Но главное было, конечно, в словах. В неостановимой и будоражащей свободе густо текущих слов. Даже и четверти того тихо-буйного мата, которым сорила девочка, ни в армии, ни в прежней мирской жизни слышать отцу Георгию не доводилось! Даже по наименованию не знал он и десятой части тех грехов и пороков, в которых, смеясь, признавалась Гашка. Грехи были обрывистей Содома, острей и осклизлей Гоморры:
грех непочитания родных…
грех воровства…
грех подглядыванья…
грех содомский…
грех свальный… – растерянно перечислял про себя священник. От сонма греховных слов и стоящих за ними понятий на рассудок отца Георгия пала горячая, тугая пелена. Пелена эта выстилала разум его и сейчас, не дозволяя понять, как же надо поступать: искать девочку, убежавшую вчера из храма в треске пустого, сыпучего хохота, или не переставая молиться о ней? А может, дать всему идти, как оно идёт, позволить Гашкиной жизни самоорганизовываться и впредь?

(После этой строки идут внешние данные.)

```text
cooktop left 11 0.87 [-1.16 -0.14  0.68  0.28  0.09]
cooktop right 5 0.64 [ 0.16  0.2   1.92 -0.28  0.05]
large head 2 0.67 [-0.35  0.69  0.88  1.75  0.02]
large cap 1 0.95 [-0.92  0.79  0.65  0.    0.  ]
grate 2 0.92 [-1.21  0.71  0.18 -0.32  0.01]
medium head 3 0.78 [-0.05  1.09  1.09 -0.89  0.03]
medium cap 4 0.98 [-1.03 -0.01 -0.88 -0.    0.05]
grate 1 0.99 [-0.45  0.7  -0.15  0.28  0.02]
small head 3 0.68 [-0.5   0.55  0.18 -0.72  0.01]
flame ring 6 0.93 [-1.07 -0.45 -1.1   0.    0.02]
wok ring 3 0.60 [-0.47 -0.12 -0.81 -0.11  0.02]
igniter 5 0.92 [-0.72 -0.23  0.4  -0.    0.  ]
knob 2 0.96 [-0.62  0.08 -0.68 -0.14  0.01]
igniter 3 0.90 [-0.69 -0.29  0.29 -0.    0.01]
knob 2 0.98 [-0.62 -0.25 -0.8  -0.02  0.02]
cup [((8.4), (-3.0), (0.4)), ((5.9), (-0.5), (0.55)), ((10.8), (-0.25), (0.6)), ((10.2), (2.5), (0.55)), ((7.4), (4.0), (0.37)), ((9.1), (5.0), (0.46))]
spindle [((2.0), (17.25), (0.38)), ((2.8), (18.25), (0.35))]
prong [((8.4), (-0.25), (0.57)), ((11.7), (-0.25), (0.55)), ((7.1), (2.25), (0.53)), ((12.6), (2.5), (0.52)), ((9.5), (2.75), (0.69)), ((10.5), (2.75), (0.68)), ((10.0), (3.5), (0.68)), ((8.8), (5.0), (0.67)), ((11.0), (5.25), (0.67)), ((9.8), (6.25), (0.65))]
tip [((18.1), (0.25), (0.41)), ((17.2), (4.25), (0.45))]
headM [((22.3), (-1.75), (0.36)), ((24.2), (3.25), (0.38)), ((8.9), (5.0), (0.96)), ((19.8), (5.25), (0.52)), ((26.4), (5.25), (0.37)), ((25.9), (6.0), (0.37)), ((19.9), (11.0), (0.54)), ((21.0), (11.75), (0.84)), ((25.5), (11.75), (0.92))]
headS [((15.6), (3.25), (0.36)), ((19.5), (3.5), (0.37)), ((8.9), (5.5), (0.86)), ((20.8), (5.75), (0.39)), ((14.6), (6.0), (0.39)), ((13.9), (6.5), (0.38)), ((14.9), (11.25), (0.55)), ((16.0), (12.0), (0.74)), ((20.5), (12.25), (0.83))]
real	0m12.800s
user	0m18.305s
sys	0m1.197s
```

«Как же сотворилось это?.. Кем дозволилось?.. Кем?.. Как?»
Была ночь ещё. Смутный и хлопотный день лишь угадывался в тёмных окнах. Отец Георгий глядел в ночную пустотень и ему мнилось: перед ним выставили огромное, скруглённое по краям черное зеркало в громоздких старых рамах. И это зеркало утренней ночи, это зеркало отуманенного бытия не отражает (кроме бездны таких же тусклых, всё уменьшаемых и уменьшаемых зеркалок) – никого, ничего! Сон! Один беспробудный сон плыл в зеркалах.
А по Гашке в этот предутренний час шёл поезд.
По куриному тельцу – чуг-чуг! По измёрзшимся босякам, по рваной попке – трух-тух! По выпуклым глазам, по стянутому в узелок личику – грым-дрым! Треск, дрызг, сукровица, искры, огонь, чад!
Поезд шёл, сотрясаясь от собственной глупости, скрежеща зубами от бедности, шёл, плюя черным-черным, мокрым-мокрым дымком, попукивая бздюшком, ветерком. За тепловозом на открытых платформах везли дрянной, кусочный, пересохший как торф, вспыхивающий от первой же спички смех.
Гашка сдёрнула руку с холодной рельсы и проснулась.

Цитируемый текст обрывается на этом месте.